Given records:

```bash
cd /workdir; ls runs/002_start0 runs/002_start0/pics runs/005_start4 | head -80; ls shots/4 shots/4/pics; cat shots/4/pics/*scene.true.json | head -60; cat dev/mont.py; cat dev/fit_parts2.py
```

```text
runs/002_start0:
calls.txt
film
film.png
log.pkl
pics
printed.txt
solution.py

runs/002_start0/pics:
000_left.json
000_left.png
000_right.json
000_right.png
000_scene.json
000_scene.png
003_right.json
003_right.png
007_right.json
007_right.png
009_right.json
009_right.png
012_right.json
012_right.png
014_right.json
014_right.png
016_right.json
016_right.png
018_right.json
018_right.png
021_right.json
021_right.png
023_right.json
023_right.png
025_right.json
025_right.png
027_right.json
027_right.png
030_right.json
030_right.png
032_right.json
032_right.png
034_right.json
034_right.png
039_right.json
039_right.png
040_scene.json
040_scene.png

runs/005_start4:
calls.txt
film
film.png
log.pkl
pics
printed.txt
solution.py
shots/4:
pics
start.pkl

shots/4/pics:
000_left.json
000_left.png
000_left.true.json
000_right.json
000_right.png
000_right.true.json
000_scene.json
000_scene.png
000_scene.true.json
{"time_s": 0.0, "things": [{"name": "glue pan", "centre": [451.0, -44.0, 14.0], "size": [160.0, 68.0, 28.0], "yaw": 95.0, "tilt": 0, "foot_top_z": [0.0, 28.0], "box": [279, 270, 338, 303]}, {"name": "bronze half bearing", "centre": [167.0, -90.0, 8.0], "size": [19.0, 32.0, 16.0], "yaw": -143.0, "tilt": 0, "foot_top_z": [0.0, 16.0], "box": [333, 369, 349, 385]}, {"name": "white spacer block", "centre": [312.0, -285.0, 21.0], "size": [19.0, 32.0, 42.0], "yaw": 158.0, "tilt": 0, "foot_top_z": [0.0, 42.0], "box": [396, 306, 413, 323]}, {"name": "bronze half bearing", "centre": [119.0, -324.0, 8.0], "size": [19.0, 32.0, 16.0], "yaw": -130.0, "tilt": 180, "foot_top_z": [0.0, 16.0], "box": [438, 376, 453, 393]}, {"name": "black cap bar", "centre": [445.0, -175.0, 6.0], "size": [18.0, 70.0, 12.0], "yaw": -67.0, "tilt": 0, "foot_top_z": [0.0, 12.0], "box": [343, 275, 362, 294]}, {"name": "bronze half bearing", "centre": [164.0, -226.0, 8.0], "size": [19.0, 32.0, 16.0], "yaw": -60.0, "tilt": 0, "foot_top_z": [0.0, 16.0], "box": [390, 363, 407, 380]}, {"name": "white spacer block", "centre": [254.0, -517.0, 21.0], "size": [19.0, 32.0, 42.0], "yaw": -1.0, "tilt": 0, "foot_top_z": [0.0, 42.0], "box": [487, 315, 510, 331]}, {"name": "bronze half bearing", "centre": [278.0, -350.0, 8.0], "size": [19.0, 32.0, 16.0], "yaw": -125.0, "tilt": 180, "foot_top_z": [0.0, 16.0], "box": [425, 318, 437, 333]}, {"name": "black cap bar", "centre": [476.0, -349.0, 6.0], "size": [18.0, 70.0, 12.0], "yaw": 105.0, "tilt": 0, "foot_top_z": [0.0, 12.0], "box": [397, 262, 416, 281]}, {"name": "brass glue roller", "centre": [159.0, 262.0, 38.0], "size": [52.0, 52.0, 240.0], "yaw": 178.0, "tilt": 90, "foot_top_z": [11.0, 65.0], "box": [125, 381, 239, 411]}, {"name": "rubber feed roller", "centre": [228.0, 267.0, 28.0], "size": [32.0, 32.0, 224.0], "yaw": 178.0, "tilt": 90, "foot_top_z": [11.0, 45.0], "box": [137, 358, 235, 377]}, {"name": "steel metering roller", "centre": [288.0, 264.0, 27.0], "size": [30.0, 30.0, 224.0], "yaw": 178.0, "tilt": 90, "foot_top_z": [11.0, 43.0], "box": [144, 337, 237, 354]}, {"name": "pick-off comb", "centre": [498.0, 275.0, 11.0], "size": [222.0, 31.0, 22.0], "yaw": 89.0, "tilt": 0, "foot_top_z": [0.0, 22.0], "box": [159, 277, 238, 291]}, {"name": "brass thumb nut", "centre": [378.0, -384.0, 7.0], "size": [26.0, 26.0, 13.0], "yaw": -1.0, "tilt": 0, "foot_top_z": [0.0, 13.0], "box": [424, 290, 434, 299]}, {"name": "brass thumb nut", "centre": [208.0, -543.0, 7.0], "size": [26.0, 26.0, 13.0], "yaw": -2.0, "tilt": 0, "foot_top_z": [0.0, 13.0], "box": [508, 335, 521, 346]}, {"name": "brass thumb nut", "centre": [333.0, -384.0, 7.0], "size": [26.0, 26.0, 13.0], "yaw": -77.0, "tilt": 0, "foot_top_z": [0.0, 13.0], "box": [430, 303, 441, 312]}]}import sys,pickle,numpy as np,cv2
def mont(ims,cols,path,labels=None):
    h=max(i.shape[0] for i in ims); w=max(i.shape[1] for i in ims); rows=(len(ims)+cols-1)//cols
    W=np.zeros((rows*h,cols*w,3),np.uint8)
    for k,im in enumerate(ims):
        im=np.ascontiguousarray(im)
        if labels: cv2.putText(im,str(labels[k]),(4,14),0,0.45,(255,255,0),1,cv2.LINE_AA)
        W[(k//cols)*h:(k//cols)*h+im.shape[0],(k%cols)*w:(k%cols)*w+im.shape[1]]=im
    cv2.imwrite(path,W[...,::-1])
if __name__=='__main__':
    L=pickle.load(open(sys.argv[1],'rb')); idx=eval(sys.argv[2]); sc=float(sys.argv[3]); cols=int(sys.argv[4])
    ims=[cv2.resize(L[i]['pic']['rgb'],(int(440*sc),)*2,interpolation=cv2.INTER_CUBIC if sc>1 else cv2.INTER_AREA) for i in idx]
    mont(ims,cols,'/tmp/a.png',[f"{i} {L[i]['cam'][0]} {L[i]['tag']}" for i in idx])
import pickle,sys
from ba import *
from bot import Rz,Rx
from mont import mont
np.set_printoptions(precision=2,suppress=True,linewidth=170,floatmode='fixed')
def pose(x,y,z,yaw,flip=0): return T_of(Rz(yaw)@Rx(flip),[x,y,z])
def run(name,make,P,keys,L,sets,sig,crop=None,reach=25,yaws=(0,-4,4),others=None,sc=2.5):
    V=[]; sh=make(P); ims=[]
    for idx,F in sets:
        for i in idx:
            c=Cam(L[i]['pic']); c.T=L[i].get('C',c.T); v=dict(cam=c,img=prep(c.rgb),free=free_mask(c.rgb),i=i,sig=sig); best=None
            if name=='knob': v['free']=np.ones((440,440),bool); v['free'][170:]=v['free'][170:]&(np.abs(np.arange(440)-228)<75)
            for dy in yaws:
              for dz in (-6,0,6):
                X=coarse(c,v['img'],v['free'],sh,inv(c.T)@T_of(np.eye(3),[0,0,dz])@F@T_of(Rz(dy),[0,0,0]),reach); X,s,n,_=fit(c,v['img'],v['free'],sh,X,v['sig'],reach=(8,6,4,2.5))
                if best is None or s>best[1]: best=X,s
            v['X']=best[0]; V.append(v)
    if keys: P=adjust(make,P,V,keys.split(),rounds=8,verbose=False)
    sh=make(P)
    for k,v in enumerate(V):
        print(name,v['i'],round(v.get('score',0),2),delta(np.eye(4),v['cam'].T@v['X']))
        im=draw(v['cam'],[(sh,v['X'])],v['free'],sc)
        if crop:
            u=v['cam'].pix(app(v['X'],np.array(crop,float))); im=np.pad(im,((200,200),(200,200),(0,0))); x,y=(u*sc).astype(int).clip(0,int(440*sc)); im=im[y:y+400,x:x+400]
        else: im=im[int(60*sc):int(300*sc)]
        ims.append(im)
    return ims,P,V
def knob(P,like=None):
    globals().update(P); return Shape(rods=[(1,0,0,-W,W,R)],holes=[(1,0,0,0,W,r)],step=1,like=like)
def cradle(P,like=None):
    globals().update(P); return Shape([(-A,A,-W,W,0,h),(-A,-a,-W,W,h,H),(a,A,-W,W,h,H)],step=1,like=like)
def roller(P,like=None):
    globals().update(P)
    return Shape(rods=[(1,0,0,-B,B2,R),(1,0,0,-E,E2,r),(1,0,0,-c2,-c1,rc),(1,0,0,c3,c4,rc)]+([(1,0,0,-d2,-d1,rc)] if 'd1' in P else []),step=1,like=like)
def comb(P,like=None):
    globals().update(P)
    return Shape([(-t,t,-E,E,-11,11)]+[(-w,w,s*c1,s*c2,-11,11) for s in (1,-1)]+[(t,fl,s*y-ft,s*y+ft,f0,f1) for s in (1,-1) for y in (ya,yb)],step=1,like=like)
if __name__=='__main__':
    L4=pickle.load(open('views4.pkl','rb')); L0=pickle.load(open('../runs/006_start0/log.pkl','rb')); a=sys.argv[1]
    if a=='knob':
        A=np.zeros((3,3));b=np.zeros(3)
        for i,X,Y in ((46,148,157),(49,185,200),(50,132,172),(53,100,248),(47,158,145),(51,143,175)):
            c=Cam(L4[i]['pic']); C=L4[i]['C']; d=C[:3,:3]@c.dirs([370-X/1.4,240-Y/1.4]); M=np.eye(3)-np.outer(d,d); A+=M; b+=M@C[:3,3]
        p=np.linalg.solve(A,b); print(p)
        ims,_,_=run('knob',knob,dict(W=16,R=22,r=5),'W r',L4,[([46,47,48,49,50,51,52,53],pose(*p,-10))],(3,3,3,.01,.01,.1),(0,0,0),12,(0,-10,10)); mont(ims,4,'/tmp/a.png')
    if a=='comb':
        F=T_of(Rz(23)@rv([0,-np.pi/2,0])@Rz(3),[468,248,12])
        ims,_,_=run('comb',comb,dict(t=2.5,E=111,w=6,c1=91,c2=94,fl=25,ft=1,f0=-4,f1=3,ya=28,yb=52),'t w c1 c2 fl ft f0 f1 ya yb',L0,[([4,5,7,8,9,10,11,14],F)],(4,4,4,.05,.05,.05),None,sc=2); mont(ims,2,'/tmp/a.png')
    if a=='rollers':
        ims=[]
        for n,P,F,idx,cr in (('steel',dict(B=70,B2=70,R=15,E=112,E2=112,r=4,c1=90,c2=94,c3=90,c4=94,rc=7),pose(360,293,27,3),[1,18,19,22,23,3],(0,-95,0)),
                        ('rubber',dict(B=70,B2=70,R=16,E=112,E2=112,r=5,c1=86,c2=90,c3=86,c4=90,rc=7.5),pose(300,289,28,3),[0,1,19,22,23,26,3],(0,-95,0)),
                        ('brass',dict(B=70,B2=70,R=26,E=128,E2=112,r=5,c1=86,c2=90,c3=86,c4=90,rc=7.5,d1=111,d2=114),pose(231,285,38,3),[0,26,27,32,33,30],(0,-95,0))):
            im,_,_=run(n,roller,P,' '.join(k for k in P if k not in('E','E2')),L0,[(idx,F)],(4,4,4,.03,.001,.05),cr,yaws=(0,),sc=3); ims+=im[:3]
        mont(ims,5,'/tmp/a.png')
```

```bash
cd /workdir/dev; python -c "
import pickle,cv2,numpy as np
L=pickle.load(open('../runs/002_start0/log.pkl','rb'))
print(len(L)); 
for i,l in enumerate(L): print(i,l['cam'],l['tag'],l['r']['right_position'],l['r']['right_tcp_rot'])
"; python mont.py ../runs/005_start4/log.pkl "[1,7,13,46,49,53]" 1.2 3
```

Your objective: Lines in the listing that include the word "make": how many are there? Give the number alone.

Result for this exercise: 4